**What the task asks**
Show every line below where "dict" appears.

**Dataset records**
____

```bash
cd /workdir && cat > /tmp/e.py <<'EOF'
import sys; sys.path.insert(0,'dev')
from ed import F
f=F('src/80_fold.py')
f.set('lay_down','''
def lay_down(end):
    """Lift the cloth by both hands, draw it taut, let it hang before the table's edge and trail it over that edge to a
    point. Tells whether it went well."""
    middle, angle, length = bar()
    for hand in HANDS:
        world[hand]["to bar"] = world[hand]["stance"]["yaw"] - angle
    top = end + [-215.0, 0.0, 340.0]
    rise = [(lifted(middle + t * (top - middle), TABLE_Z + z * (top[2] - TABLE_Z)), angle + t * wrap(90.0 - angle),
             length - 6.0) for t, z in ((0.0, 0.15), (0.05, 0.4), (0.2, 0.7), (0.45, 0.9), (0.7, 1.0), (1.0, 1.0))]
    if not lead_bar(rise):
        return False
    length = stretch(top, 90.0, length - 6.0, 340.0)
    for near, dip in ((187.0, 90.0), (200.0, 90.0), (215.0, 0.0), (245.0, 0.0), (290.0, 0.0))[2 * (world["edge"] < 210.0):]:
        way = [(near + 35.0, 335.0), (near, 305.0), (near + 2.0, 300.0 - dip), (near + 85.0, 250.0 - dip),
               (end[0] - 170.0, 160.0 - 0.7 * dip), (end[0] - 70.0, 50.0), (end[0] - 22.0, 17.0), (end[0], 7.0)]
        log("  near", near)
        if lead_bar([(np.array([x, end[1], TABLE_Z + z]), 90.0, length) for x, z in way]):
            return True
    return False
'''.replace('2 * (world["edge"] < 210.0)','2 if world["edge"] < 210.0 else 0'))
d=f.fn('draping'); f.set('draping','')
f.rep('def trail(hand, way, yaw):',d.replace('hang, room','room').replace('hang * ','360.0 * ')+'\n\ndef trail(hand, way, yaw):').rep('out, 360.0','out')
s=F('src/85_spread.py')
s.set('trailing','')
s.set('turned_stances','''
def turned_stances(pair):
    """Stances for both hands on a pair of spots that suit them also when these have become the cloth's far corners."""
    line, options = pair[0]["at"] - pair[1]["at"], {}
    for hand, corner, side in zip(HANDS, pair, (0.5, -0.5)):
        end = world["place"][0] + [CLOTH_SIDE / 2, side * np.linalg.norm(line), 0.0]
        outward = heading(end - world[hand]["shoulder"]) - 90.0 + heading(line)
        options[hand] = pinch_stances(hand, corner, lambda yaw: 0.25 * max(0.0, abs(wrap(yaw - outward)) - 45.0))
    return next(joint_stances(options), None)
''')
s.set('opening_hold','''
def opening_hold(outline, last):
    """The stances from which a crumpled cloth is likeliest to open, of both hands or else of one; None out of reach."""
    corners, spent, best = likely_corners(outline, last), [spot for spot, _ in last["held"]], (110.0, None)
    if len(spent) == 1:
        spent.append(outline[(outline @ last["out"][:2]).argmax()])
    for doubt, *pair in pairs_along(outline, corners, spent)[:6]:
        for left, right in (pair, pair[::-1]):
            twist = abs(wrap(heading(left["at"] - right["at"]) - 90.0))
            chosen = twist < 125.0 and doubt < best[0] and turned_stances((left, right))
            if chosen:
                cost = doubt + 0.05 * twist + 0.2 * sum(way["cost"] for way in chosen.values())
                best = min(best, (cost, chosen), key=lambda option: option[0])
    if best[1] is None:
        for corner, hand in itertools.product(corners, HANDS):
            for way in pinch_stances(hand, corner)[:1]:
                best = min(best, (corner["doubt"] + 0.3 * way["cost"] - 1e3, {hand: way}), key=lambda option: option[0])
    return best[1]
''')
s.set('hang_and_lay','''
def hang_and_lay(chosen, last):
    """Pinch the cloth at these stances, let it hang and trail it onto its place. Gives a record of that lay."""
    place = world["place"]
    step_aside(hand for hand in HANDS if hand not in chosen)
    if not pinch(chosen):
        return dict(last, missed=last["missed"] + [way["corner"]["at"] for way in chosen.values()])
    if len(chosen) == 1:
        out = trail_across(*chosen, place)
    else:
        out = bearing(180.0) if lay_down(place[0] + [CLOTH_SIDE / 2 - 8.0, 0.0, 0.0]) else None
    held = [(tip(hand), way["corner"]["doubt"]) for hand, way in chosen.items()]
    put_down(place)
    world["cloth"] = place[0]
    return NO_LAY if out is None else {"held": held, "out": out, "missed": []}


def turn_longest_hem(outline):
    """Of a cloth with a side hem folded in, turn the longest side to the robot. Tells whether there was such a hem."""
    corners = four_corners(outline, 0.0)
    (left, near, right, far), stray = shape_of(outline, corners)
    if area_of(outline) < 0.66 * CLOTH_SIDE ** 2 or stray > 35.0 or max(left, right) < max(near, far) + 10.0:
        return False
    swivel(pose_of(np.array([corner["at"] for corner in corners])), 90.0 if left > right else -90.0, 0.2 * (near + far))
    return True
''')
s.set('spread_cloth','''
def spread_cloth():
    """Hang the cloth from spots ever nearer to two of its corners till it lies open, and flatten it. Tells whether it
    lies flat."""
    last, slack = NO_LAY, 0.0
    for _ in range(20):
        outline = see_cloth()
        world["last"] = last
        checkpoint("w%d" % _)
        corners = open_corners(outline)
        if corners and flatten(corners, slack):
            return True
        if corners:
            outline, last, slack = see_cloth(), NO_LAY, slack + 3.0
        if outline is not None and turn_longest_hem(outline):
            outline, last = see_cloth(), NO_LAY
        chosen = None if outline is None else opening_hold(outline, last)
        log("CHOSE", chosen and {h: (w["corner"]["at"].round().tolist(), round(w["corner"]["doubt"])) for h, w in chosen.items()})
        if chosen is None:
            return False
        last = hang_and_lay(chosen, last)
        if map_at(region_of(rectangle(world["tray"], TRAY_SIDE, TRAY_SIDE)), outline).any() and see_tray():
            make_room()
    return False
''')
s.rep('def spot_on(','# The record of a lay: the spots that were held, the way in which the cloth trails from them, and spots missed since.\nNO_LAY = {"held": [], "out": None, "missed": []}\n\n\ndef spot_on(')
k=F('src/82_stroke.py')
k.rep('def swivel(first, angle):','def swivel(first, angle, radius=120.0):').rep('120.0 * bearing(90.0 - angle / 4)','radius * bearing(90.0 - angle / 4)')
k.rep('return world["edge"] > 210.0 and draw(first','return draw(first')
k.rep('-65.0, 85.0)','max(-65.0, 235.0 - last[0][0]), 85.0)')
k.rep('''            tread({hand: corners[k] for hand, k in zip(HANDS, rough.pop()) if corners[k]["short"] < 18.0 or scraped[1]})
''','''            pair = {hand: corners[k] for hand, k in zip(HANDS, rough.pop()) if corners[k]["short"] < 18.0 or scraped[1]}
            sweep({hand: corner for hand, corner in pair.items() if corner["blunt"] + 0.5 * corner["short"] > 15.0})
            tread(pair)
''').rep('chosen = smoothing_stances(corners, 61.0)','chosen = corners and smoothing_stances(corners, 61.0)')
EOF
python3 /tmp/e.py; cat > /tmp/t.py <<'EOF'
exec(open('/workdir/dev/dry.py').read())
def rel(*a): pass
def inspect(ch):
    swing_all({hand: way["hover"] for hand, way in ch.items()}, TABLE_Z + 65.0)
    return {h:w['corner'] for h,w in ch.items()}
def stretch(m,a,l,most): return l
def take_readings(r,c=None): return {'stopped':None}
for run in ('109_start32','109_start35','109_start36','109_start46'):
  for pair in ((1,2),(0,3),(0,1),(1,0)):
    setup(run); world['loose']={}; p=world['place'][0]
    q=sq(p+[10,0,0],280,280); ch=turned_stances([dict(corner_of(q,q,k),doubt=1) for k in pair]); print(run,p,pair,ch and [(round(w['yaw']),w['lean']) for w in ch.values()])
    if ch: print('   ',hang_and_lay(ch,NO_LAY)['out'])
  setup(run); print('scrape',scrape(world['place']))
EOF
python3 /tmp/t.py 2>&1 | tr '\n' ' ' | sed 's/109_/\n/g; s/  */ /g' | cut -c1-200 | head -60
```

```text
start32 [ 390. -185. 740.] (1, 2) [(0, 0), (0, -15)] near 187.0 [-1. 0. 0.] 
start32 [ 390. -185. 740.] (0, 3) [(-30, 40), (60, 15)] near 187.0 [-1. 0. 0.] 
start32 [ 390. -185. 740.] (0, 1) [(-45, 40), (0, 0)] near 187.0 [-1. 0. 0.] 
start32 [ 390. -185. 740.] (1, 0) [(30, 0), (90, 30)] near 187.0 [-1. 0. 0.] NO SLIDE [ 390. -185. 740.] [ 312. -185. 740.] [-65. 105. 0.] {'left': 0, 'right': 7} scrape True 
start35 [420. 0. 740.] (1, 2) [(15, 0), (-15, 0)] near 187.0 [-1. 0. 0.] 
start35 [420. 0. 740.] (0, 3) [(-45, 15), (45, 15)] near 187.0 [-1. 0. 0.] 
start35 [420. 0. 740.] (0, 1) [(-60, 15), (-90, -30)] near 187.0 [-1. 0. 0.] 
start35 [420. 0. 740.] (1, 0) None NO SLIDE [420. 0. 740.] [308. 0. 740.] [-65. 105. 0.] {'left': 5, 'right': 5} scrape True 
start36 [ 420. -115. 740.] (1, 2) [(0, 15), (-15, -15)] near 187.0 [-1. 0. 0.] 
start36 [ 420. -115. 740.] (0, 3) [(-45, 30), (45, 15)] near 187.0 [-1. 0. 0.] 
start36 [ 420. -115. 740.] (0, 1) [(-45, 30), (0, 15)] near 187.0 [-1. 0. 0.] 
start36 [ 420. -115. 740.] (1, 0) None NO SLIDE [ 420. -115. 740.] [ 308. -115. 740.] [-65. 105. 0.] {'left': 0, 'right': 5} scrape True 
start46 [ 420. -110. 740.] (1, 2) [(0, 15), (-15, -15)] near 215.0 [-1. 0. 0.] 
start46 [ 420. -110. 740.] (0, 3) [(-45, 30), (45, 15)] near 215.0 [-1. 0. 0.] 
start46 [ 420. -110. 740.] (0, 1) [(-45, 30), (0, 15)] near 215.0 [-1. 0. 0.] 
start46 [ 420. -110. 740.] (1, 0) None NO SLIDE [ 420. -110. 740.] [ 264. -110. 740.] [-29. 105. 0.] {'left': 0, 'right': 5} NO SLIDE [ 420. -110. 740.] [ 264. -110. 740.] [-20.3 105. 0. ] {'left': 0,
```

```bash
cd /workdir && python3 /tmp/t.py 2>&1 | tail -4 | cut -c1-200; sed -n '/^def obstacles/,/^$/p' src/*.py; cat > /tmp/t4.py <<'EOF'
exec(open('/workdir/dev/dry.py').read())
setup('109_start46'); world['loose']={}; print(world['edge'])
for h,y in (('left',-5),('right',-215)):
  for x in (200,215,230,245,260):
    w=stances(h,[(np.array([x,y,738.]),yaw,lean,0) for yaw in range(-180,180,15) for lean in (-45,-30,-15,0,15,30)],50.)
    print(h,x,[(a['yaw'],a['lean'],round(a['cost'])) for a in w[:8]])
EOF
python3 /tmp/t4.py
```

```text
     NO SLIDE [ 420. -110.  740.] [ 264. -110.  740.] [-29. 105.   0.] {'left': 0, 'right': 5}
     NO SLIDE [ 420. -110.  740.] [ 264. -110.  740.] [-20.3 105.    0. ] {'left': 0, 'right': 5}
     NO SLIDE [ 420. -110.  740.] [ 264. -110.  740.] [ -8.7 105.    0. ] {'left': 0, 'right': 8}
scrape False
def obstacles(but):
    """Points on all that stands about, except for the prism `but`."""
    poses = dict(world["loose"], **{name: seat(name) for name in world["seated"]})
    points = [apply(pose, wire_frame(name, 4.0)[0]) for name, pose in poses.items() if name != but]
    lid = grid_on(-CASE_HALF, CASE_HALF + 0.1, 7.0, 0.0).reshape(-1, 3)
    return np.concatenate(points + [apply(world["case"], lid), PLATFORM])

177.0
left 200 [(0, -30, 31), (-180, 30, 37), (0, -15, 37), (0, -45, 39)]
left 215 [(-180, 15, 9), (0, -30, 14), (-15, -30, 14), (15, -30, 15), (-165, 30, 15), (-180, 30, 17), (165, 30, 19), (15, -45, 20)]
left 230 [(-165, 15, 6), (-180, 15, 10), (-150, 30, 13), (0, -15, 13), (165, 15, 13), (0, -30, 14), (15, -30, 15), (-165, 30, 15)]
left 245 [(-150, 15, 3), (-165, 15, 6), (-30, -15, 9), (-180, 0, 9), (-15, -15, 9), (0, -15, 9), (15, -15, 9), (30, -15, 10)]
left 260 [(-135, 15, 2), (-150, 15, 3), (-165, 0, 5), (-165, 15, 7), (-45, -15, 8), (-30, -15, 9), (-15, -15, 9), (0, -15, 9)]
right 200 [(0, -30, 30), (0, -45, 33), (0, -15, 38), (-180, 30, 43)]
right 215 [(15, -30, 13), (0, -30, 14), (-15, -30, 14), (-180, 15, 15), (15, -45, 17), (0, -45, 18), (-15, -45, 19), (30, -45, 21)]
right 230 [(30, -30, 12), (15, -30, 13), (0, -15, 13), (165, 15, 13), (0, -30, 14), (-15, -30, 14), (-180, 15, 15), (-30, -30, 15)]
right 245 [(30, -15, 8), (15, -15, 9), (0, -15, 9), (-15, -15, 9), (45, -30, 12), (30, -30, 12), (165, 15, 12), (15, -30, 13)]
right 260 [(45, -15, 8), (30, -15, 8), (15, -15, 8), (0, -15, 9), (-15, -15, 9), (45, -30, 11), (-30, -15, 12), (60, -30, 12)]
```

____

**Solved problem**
        return dict(last, missed=last["missed"] + [way["corner"]["at"] for way in chosen.values()])
    q=sq(p+[10,0,0],280,280); ch=turned_stances([dict(corner_of(q,q,k),doubt=1) for k in pair]); print(run,p,pair,ch and [(round(w['yaw']),w['lean']) for w in ch.values()])
    poses = dict(world["loose"], **{name: seat(name) for name in world["seated"]})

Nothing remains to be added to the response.